Essere italiani oggi, senza indignarsi.
Ci
avviciniamo all’inverno in un clima di maggiore ottimismo rispetto al 2012. Il
“malefico” spred appare meno preoccupante degli anni scorsi, la produzione
industriale, dopo molti anni di enesorabile rialzo, sembra in leggera ripresa
nonostante le delocalizzazioni, il rallentato credito bancario e soprattutto il
calo crescente dei consumi, nonché i ritardati pagamenti dello Stato e degli Enti locali. C’è, purtroppo, la stagione
dei contratti e un “Patto di stabilità” che non promettono niente di stabile
sul piano politico e sindacale. Infatti, dopo la spaccatura del partito di
Berlusconi e la presa di posizione della componente governativa facente capo ad
Alfano, quest’anno non pagheremo l’IMU sulla prima casa. Il PD, grazie
all’imposizione sugli immobili sul modello di “service tax”, riformula le tasse
con elementi di maggiore progressività. Sugli effetti della legge, cosiddetta
“Patto di stabilità”, secondo i vertici dell’Europa, le prospettive dell’economia
italiana inducono a valutazioni ancora pessimistiche. Sul piano politico,
invece, i partiti italiani, vecchi e nuovi, o in via di “costruzione”, sono
tutti in fibrillazione. Occorreva che cambiasse la società italiana per
arrivare ai cambiamenti dei partiti. Infatti la società di oggi non è più la
società degli anni ’60 e ’70, e quindi è necessario prenderne atto, e adeguarsi
prima che l’antipolitica abbia il sopravvento in modo populista o, addirittura,
anarcoide. La crisi coinvolge tutti i partiti; quelli di destra, di
sinistra e di centro. Prosperano (attualmente) i cosiddetti “Grillini” per la
comprensibile indignazione dei cittadini; spettatori inermi di fronte ad uno
spettacolo degradante; fatto di “Porcellum”, di ruberie, di sprechi, d’incompetenza,
di carrierismo e di vuoti proclami. Dunque, la società d’oggi non si controlla
più con facili promesse ed apparati pletorici e burocratici; i partiti non
possono dare più risposte valide e concrete alla società italiana sempre più
complessa se non possiedono una classe dirigente seria, preparata ed onesta;
che dispongano strutture di analisi del sociale e dei mutamenti del mondo del
lavoro e dell’economia globalizzata. E’ necessario ridare fiducia e speranza al
cittadino, soprattutto alle nuove generazioni. Leggere la situazione italiana
attraverso l’osservatorio artigiano di Mestre, le analisi dell’Asso Industria
per bocca del Presidente Squinzi; i dati e le cifre della confederazione del
Commercio ci sente quasi trascinati nel
mezzo di uno scenario sconvolto dalla tempesta e dominato dalla desolazione.
Le
analisi non contengono soltanto una spietata denuncia del calo costante della
crescita economica e del cosiddetto PIL, ma anche i mali del Bilancio dello
Stato e quindi dell’economia del Paese. Tra questi mali c’è l’esigenza di
semplificare un complesso rapporto tra finanza statale e finanza regionale e
degli enti locali in un quadro di più rigoroso controllo della spesa. Detto
questo, è necessario sorreggere il Governo Letta nello sforzo immane che è
chiamato a compiere; e cioè, compiere la “quadratura del cerchio” in un clima
avvelenato tra le forze politiche. Mai come in questi ultimi anni si è invocato
concordia e amore per il bene comune, per il Paese, per la famiglia.

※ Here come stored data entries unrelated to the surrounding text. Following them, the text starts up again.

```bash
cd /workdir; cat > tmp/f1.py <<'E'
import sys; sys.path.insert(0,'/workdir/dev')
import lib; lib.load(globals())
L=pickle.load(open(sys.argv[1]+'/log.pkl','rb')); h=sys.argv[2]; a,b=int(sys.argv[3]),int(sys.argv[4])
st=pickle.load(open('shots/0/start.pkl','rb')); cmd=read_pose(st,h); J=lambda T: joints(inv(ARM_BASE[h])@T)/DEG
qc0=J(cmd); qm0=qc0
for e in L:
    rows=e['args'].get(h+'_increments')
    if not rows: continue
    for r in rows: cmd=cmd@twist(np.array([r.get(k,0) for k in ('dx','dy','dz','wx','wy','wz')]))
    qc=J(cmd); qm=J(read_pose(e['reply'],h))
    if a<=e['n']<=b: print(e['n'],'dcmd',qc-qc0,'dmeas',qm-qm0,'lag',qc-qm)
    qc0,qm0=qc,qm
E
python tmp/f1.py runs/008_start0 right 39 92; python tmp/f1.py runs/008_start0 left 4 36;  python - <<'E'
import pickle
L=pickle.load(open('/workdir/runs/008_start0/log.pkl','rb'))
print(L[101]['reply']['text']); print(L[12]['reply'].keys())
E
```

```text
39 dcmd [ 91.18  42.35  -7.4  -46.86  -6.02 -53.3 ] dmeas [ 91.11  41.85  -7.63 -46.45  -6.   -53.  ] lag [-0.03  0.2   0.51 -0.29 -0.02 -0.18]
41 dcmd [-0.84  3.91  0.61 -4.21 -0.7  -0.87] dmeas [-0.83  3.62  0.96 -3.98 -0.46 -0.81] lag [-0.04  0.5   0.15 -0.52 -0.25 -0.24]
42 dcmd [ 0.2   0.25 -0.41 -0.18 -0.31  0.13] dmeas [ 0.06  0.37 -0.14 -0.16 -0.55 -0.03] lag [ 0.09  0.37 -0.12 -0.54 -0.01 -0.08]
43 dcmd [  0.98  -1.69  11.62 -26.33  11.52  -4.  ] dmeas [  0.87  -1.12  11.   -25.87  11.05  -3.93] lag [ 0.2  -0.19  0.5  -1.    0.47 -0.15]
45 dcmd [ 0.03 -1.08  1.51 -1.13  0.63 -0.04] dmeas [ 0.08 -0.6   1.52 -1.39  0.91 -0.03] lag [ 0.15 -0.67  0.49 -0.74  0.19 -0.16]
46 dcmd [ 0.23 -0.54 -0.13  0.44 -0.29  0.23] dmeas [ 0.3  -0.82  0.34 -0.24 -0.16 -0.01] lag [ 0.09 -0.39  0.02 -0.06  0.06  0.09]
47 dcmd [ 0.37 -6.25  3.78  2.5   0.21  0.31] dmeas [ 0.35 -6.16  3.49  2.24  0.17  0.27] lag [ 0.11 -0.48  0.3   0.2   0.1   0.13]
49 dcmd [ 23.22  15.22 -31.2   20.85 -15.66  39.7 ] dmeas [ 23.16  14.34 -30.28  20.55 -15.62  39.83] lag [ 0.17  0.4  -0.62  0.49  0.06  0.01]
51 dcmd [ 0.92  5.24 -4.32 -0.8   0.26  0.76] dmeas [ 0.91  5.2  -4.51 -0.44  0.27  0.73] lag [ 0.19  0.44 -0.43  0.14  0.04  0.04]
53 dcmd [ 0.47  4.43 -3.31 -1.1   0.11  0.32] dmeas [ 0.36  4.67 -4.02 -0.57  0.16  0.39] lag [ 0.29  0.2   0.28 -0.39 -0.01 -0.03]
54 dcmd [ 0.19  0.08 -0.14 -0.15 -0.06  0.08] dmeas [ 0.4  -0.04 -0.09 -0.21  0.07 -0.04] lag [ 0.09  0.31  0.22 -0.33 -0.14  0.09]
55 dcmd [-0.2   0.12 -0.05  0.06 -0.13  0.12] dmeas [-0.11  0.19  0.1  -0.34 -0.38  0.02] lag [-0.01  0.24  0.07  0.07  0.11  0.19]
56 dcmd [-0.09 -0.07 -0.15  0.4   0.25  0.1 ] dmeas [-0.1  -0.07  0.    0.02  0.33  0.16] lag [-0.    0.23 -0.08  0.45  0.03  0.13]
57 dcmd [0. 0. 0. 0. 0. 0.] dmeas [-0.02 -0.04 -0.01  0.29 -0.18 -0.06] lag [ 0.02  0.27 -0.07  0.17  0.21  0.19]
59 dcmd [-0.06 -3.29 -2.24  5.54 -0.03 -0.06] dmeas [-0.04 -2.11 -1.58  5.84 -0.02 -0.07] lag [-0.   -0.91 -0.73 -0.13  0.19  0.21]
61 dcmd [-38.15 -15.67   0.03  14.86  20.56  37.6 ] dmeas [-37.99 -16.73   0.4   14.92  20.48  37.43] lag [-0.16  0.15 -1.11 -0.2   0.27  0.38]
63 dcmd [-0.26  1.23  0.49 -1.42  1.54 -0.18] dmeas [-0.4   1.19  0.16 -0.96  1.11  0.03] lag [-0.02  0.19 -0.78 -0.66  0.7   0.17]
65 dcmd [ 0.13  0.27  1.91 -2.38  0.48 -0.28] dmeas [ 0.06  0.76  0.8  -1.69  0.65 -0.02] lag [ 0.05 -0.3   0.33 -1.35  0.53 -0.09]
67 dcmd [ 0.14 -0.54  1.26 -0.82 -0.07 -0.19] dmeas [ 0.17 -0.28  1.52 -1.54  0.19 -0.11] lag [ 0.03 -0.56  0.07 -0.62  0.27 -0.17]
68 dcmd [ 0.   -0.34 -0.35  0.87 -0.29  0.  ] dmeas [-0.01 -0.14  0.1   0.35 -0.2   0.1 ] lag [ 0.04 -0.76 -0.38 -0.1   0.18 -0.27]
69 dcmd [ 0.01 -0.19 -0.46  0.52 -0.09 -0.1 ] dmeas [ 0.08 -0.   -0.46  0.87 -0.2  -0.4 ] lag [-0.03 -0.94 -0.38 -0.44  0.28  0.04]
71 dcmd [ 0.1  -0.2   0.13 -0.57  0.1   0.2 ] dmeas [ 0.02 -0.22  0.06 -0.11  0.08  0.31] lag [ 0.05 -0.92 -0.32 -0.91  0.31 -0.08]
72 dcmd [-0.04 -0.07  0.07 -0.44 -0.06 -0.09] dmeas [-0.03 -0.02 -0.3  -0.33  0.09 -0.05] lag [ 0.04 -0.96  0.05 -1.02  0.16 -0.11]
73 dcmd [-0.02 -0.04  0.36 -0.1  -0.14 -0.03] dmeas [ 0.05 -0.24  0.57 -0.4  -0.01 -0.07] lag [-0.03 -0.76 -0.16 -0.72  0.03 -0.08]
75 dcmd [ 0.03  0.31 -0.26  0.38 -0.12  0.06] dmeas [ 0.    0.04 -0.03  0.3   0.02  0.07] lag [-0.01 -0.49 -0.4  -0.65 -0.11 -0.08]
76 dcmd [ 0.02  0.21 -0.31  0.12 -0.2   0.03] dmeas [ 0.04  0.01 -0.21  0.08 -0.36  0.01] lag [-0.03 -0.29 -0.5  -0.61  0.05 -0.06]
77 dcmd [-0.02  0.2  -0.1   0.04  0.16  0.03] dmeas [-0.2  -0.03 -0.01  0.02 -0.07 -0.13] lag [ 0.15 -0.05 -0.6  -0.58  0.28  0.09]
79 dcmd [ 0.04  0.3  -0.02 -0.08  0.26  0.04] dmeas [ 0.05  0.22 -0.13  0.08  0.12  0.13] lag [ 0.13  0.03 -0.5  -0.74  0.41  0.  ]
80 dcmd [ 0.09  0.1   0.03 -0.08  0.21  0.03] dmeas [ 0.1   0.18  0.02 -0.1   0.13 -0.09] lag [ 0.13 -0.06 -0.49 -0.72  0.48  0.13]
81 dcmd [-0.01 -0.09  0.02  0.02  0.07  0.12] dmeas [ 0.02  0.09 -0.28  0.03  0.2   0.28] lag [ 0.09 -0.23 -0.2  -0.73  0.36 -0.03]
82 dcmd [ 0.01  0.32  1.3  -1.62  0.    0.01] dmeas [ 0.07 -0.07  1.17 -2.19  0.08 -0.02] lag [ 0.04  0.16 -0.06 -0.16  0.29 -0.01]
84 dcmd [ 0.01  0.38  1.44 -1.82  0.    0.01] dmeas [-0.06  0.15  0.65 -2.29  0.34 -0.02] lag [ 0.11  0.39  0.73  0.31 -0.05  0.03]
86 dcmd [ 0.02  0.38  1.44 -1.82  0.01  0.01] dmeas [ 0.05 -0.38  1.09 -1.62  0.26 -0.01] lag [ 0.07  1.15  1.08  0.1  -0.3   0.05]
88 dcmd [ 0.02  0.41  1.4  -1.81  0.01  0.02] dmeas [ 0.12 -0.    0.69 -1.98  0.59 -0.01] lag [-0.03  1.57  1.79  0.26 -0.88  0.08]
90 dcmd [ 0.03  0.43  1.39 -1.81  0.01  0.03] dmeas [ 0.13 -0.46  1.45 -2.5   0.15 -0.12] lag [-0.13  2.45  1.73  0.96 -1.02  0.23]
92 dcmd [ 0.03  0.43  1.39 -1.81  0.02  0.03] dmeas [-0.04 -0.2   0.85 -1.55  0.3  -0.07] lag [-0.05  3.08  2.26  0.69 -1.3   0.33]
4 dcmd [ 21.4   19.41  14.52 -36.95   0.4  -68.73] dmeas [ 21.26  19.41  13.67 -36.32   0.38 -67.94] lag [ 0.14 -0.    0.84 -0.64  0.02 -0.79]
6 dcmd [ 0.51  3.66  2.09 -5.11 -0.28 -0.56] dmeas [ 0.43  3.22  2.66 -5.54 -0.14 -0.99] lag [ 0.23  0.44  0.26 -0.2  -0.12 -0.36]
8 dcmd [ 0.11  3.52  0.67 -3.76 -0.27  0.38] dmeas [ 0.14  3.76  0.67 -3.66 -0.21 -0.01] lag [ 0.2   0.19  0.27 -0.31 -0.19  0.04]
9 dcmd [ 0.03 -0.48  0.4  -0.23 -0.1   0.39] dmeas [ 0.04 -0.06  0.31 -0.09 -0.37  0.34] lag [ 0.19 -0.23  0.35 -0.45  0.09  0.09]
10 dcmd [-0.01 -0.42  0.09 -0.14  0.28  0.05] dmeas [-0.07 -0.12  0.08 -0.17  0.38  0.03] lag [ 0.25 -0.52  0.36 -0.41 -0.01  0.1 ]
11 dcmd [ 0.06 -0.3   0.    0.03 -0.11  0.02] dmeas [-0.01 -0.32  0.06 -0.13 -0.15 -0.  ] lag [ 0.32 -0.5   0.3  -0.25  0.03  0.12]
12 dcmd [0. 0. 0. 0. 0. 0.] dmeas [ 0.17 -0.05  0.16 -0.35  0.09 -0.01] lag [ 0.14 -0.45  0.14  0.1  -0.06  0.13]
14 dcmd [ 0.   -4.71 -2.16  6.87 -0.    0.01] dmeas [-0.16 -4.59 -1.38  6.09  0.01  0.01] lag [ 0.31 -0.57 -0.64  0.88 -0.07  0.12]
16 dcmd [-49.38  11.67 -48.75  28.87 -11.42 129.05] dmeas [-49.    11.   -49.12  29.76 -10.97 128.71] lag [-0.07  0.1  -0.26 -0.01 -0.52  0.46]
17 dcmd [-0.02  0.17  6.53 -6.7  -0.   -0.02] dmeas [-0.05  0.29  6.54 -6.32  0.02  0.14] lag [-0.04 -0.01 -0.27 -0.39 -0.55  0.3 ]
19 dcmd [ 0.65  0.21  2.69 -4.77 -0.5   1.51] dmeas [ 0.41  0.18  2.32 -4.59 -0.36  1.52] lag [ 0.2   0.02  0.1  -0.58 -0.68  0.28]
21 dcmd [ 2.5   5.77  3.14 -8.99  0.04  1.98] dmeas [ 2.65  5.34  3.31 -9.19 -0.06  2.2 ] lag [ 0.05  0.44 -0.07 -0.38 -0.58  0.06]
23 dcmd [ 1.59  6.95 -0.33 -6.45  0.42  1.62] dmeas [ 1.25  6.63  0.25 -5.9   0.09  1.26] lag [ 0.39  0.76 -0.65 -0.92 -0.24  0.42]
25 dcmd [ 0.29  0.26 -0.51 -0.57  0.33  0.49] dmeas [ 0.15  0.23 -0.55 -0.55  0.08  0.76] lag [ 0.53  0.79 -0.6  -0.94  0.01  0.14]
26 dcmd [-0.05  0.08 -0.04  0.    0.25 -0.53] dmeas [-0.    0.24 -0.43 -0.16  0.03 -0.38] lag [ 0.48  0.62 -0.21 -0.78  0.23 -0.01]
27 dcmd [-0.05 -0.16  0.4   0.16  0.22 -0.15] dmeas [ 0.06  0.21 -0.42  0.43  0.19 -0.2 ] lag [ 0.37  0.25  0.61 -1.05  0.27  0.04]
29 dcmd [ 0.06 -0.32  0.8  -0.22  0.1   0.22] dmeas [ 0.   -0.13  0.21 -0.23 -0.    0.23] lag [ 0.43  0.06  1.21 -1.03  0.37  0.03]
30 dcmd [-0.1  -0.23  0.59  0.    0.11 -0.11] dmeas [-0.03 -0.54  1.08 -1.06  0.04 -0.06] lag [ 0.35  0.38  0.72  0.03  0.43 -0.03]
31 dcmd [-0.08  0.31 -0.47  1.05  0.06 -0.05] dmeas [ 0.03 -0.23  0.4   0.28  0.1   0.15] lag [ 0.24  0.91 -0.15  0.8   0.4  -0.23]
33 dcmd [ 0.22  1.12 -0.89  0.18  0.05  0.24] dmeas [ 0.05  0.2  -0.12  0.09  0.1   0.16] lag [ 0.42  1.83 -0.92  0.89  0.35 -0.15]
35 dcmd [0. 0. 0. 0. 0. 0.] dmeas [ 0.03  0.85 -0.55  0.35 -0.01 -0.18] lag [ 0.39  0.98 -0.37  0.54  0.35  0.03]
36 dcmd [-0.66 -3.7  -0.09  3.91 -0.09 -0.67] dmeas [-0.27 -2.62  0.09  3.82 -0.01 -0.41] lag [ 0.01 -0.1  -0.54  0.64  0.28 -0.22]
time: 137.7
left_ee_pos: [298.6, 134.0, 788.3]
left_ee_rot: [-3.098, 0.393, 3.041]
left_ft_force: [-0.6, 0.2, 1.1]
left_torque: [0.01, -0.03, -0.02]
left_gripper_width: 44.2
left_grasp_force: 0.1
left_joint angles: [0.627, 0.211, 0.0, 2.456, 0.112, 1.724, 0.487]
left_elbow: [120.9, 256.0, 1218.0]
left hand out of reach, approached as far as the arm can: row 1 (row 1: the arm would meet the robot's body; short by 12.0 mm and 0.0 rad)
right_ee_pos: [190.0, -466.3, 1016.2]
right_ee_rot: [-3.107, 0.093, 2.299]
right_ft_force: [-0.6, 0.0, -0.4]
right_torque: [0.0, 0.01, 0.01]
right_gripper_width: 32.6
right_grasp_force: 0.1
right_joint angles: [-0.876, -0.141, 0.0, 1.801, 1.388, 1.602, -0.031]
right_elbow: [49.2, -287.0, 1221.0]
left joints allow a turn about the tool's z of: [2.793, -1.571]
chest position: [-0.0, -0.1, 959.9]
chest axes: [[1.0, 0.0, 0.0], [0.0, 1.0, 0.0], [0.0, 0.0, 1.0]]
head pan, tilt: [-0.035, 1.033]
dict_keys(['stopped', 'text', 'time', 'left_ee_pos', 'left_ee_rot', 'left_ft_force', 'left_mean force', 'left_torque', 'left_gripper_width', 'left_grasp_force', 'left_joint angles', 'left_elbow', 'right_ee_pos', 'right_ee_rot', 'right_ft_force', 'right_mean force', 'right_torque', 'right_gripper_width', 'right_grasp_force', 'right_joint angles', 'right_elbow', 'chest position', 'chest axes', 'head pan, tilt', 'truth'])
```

Assistiamo, invece a contrapposizioni tribali altro che ideologiche. Non è
servita a niente l’esperienza dirompente del partito armato del terrorismo.
Però occorre ancora sognare: sognare la “Grande riforma istituzionale” per dare
spazio e idealità alla nuova classe dirigente del nostro bistrattato Paese. E
poi, solo i giovani hanno diritto alla protesta, che è sintomo di maturità e
presa di coscienza di una nuova società che ha necessità di nuove spinte ideali
ma anche di fatti concreti sul futuro delle nuove generazioni. La particolare
sensibilità dei giovani, soprattutto quelli delle isole e del Sud in genere, di
avvertire e di assumere posizioni di pungente critica, è il sintomo più
evidente del “loro” impegno civile; la protesta contro la degenerazione
politica, che ha trasformato i partiti in fantomatiche aziende personali,
capaci di sformare programmi elettorali ingannevoli, “slogans”, e promesse da
marinai, senza carica ideale, né politico né sociale. A cinquanta dalla morte
di Kennedy, i fatti storici ci dimostrano che la reazione conservatrice è
sempre in agguato, pronta a colpire ogni nuova idea di cambiamento.